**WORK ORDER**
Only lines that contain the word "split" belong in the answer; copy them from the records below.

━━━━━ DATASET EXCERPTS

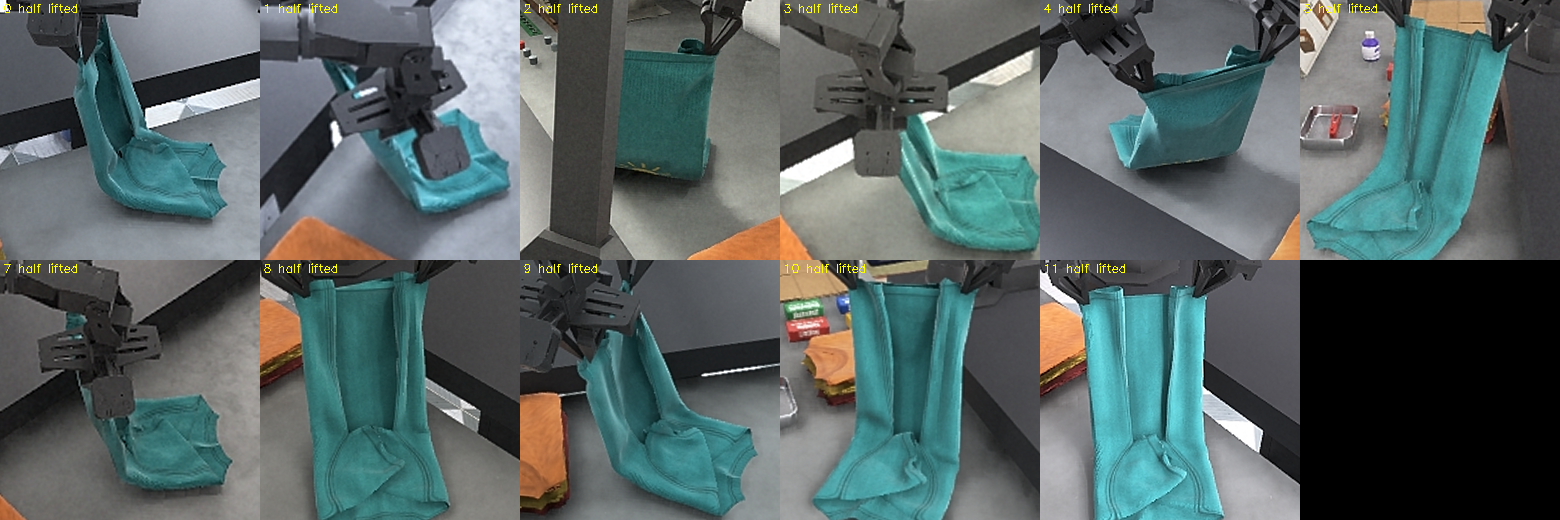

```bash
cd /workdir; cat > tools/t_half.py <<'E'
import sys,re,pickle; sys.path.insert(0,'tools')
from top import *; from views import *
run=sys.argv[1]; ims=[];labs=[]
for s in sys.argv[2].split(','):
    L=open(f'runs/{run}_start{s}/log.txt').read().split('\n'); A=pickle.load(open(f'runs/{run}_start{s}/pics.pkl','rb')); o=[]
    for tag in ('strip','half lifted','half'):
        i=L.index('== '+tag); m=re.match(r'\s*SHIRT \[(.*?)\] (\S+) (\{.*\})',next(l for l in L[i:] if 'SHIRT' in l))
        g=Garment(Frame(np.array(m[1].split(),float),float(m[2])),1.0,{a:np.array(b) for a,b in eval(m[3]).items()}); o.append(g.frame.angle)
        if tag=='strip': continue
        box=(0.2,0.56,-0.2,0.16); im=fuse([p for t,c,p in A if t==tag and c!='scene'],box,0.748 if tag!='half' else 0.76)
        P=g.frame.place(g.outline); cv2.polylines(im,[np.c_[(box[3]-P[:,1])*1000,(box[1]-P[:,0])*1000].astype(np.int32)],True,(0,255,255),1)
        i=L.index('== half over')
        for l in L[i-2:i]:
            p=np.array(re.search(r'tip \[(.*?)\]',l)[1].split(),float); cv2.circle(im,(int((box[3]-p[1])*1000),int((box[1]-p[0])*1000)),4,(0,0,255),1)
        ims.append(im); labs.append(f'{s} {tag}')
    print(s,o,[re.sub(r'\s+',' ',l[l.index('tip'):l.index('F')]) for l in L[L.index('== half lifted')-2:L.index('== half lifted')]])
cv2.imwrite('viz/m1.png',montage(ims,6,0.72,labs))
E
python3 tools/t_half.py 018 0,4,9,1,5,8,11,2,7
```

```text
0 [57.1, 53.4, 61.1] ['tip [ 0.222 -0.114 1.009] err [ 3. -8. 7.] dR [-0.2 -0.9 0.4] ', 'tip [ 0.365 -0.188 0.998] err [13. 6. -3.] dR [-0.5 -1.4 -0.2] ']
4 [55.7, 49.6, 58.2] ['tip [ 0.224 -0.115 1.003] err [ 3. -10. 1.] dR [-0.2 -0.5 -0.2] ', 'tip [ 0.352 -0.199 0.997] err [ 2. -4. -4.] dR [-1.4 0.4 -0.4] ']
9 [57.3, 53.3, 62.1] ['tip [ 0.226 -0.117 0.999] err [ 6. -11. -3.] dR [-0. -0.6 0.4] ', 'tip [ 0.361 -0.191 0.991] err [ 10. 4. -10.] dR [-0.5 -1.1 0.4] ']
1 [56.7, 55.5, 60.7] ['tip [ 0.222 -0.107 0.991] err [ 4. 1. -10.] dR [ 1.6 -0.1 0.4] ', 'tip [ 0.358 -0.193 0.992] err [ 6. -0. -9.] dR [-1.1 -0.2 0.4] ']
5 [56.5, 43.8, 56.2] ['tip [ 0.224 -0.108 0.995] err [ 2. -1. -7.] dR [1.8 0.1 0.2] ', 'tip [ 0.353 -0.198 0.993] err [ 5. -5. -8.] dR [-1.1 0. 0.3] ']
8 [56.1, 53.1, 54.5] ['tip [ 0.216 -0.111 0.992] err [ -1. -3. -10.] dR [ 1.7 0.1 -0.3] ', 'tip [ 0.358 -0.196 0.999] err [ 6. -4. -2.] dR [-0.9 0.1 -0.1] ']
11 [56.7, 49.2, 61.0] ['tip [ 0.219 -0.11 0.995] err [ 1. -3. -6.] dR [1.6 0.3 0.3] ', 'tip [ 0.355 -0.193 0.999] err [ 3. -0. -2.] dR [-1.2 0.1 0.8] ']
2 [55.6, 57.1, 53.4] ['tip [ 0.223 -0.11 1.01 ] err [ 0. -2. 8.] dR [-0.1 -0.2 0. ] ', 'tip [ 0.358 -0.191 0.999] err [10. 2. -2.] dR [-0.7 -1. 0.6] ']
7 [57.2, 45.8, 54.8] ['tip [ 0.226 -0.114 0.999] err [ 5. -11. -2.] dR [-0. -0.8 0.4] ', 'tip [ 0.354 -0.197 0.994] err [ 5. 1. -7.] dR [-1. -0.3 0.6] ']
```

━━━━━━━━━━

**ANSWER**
for s in sys.argv[2].split(','):
    L=open(f'runs/{run}_start{s}/log.txt').read().split('\n'); A=pickle.load(open(f'runs/{run}_start{s}/pics.pkl','rb')); o=[]
        g=Garment(Frame(np.array(m[1].split(),float),float(m[2])),1.0,{a:np.array(b) for a,b in eval(m[3]).items()}); o.append(g.frame.angle)
            p=np.array(re.search(r'tip \[(.*?)\]',l)[1].split(),float); cv2.circle(im,(int((box[3]-p[1])*1000),int((box[1]-p[0])*1000)),4,(0,0,255),1)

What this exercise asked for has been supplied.